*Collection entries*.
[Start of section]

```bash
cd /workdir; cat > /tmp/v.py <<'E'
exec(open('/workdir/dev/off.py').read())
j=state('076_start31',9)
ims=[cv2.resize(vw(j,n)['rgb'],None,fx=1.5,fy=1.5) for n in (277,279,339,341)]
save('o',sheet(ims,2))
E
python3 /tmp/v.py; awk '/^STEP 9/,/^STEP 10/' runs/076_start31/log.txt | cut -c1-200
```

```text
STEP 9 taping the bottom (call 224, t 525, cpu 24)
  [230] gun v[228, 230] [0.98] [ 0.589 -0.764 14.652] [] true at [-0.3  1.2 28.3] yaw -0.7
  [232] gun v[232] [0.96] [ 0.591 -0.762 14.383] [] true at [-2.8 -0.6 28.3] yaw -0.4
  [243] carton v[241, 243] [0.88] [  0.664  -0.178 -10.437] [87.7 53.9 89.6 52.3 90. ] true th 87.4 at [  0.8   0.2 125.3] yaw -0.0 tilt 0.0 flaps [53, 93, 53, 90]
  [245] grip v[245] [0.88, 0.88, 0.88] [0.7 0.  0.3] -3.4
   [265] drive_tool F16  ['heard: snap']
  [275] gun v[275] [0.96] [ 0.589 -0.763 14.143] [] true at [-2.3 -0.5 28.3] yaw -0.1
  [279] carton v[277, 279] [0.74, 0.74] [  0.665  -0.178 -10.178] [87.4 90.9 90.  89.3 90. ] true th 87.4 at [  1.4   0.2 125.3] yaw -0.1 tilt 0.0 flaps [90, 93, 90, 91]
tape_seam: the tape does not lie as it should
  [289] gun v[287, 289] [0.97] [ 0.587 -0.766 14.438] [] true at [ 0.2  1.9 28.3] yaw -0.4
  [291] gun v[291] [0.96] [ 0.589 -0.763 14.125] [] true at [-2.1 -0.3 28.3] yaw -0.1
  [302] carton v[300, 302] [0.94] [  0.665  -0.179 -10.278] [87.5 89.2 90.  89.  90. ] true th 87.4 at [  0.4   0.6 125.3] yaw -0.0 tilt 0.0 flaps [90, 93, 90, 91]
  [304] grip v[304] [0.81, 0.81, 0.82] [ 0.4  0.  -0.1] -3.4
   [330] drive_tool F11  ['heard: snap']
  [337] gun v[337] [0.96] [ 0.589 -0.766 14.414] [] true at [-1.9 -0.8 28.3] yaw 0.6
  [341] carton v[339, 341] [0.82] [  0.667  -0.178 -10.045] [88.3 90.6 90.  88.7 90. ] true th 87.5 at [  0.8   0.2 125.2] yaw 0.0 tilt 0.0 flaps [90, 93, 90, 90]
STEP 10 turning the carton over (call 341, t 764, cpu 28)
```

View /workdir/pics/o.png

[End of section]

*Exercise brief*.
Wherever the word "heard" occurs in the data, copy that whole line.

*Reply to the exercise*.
   [265] drive_tool F16  ['heard: snap']
   [330] drive_tool F11  ['heard: snap']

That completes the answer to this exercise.